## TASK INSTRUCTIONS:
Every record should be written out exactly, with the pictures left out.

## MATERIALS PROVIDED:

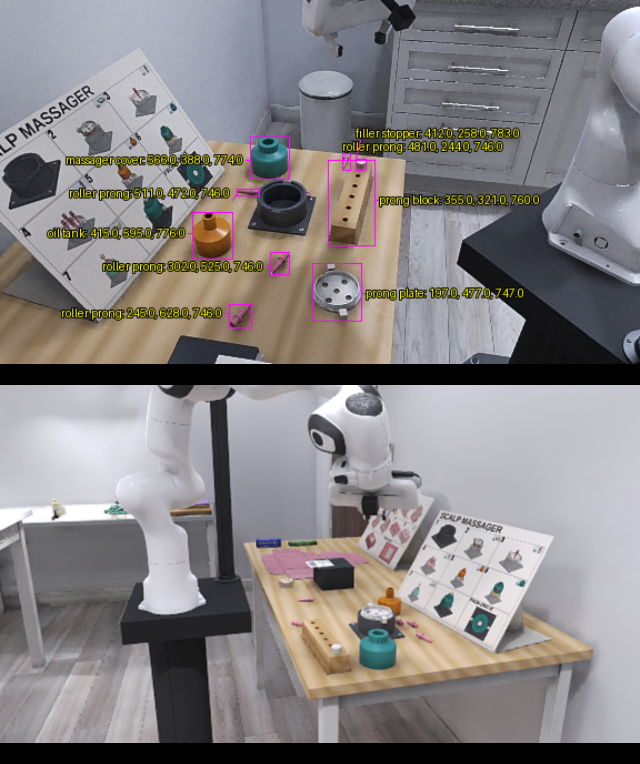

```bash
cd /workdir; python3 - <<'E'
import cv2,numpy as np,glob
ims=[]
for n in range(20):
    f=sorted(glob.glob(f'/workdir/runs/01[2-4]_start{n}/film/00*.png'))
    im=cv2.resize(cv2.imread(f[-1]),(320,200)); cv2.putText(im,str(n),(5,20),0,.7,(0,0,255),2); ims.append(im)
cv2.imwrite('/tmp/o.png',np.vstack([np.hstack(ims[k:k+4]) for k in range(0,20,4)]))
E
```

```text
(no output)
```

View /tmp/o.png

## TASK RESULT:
```bash
cd /workdir; python3 - <<'E'
import cv2,numpy as np,glob
ims=[]
for n in range(20):
    f=sorted(glob.glob(f'/workdir/runs/01[2-4]_start{n}/film/00*.png'))
    im=cv2.resize(cv2.imread(f[-1]),(320,200)); cv2.putText(im,str(n),(5,20),0,.7,(0,0,255),2); ims.append(im)
cv2.imwrite('/tmp/o.png',np.vstack([np.hstack(ims[k:k+4]) for k in range(0,20,4)]))
E
```

```text
(no output)
```

View /tmp/o.png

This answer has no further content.